I rely heavily on using social selling strategies in my own sales process. I use social media to research prospects, build relationships, establish my personal brand, connect with decision makers and promote my content.

And – in case you’re wondering – yes. I have achieved success with social selling. Leads. Proposals. Business.

The problem for most people isn’t that they don’t do it, or they don’t do enough of it. It’s that they focus on the wrong things. Tactics instead of strategies. Tools instead of process. Action instead of reflection.

And it’s easy to spend all day Tweeting, Linking and updating your Facebook page. Like everything in sales, the success of social selling relies heavily on having a clear strategy in place, executing every single day, measuring success and weeding out what doesn’t work (so you can do more of what does).

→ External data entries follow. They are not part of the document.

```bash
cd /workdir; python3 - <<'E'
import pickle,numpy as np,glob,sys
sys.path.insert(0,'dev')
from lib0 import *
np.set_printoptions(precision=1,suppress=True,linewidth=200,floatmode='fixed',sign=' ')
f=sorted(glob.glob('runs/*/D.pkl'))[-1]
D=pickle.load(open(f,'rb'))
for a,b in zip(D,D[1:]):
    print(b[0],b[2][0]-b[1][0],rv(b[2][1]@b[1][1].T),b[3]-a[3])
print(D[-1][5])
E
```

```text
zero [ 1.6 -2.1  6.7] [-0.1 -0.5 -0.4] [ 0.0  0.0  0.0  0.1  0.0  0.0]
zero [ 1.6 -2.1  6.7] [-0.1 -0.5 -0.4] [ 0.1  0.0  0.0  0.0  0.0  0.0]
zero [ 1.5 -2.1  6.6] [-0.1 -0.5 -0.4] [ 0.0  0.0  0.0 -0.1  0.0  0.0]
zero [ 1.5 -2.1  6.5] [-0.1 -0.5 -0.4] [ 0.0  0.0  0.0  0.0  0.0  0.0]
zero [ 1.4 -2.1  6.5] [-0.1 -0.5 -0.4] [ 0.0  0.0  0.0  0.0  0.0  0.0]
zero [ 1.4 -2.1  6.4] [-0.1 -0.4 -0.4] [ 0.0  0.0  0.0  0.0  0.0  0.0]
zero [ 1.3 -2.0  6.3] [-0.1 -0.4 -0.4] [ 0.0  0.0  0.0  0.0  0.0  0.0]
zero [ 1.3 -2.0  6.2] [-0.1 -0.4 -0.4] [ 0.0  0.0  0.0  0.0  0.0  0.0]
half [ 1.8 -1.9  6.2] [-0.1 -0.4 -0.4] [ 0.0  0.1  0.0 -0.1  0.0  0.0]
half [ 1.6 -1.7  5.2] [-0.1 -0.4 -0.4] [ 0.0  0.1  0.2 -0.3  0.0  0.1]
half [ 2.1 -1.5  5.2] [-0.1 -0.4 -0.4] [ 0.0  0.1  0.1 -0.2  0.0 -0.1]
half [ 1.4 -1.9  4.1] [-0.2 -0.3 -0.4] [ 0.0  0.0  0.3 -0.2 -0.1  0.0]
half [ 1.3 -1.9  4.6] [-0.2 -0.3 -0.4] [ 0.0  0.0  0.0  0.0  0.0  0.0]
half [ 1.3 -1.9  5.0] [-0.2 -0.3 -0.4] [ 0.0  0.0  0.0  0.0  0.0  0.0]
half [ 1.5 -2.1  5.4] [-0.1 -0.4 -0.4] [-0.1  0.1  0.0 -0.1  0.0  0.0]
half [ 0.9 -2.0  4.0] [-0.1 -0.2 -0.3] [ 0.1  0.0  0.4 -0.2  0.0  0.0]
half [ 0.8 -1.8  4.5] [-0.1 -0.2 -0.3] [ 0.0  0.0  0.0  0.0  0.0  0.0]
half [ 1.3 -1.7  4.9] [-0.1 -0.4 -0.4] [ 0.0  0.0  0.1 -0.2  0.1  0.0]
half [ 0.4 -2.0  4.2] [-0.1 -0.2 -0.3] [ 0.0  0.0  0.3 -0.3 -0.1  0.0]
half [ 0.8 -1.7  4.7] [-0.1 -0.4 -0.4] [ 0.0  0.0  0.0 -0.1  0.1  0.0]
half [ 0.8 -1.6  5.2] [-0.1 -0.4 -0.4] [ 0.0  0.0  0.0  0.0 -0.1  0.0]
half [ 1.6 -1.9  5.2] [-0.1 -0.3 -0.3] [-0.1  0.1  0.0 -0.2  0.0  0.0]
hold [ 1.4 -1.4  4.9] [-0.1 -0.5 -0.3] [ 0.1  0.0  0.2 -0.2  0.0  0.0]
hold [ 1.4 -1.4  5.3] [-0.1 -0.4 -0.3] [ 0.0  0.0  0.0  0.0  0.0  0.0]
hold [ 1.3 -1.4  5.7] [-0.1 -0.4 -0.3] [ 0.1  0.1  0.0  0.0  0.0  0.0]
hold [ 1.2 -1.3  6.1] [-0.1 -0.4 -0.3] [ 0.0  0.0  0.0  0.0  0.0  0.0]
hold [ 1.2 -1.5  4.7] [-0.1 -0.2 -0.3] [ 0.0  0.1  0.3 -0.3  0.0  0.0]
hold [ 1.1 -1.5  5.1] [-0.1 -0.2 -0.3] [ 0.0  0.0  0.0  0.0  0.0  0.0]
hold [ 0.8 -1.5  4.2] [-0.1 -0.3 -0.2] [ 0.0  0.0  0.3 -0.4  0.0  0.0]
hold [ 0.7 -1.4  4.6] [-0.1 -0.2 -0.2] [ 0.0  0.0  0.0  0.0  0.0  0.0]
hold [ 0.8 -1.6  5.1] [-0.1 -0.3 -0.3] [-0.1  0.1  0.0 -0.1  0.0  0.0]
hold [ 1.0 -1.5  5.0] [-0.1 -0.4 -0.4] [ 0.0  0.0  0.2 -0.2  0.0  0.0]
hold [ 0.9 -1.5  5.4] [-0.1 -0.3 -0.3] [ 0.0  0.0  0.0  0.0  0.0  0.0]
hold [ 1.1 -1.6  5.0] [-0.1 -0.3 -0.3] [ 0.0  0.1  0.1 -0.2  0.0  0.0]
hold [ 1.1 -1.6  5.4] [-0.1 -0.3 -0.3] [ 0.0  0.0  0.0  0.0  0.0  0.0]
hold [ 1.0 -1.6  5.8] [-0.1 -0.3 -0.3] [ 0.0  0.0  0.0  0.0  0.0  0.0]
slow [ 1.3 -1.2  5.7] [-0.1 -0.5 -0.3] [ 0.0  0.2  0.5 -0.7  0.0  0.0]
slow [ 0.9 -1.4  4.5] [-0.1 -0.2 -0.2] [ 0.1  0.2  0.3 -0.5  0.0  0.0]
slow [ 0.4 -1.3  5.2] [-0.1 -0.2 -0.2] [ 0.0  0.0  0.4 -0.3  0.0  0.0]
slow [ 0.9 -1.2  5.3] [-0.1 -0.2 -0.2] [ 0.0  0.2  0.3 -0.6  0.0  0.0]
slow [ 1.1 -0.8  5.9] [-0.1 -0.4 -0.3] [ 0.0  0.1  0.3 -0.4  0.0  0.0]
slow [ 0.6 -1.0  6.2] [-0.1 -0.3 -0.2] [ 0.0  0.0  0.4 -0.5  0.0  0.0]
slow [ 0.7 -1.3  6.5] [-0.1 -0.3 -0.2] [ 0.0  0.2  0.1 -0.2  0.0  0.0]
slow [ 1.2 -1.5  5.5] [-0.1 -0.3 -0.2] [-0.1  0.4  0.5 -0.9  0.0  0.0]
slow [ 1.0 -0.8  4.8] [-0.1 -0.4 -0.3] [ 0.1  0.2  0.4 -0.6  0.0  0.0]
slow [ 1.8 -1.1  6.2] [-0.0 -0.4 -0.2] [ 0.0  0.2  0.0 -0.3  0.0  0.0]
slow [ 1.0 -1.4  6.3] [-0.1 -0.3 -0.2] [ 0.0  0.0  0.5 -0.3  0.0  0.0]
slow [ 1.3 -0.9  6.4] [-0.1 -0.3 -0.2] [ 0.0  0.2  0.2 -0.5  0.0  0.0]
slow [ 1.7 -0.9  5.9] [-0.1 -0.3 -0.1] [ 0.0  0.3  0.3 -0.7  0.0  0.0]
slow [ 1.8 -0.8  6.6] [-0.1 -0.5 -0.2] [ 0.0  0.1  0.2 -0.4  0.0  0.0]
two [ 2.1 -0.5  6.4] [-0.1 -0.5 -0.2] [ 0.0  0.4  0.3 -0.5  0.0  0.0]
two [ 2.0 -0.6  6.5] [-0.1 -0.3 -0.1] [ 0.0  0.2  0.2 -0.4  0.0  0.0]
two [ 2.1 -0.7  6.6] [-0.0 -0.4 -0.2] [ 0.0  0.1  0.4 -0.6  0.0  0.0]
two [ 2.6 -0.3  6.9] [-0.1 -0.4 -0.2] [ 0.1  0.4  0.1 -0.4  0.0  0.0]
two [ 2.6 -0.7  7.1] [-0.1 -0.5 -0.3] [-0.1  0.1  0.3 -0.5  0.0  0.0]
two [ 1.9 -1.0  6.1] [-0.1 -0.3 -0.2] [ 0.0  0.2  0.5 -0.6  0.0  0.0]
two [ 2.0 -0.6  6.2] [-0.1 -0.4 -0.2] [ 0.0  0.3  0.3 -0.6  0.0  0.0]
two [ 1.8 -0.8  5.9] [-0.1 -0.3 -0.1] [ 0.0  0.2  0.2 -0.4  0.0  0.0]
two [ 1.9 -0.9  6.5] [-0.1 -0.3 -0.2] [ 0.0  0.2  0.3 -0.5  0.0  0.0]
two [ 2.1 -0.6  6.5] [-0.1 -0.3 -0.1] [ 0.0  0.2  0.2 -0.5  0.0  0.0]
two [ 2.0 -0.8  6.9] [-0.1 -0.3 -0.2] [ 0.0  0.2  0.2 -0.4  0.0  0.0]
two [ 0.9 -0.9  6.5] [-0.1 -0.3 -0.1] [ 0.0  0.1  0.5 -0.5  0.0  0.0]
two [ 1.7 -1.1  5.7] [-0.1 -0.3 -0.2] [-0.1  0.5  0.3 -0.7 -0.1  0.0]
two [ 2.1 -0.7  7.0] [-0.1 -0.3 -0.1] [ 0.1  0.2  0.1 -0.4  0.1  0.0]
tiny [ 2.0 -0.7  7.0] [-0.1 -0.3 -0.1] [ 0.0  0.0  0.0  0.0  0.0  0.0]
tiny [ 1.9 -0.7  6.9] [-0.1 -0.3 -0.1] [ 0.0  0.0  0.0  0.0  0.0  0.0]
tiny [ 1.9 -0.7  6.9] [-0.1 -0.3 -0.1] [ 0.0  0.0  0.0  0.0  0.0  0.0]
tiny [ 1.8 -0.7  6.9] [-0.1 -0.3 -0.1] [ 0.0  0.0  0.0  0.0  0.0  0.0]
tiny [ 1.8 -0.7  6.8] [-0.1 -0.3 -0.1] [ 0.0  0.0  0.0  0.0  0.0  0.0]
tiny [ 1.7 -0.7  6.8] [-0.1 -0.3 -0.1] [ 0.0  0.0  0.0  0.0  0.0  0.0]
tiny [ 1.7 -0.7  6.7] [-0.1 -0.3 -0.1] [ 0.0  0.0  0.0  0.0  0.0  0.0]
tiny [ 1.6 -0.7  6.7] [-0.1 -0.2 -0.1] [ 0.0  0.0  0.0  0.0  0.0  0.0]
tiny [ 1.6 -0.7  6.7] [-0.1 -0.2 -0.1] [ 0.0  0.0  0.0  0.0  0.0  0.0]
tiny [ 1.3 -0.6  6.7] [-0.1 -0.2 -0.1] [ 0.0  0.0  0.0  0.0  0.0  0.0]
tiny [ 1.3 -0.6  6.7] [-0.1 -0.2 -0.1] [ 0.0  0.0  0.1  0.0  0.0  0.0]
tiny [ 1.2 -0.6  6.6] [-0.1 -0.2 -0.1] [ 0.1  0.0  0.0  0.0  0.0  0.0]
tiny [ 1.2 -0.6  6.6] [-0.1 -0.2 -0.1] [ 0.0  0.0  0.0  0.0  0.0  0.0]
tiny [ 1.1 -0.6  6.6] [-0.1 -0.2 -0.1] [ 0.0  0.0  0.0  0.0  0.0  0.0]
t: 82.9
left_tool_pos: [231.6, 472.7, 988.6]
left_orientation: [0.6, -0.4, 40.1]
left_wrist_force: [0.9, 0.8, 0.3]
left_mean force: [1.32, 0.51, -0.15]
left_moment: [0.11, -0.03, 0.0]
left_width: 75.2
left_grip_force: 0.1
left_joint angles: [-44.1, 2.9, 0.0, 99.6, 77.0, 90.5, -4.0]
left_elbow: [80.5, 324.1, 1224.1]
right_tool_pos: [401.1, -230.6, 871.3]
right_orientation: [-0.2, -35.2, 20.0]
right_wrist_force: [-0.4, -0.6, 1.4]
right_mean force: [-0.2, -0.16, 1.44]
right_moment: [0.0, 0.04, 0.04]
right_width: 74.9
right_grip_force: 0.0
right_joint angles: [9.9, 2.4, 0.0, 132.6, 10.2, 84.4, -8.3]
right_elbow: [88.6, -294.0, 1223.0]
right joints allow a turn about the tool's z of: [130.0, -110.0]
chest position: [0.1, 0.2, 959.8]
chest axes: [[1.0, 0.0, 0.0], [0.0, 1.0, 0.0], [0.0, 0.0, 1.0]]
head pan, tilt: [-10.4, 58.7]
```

Personally, I use a three-part process that underpins all my social selling activities. It helps me avoid spending time on the wrong things, and stay focused on what I’m trying to accomplish. Make more sales. And achieve success with social selling.

(Ob)Serve
 

A big part of what I do is simply listening to the conversation that’s going on around me. I’ll sign up for Linkedin groups, check leading blogs, send out surveys, … whatever it takes to develop a deep understanding of what my prospects care about, struggle with and desire. Listening deeply, asking follow-up questions to elicit clarification and developing an intimate understanding of what your prospect’s world looks like is the first step in social selling success.

(De)Serve
 

Only when I have developed a deep understanding of what their world looks like do I start joining in on the conversation. Not by mass spamming, sending out salesy e-mails or reaching out with a boilerplate Linkedin message.

But by producing quality content that addresses my prospect’s needs, and delivers tangible, practical and (especially) actionable advice that helps them produce results. So they can get a first taste of what it would (could) be like to work with me. And get immediate, instant value.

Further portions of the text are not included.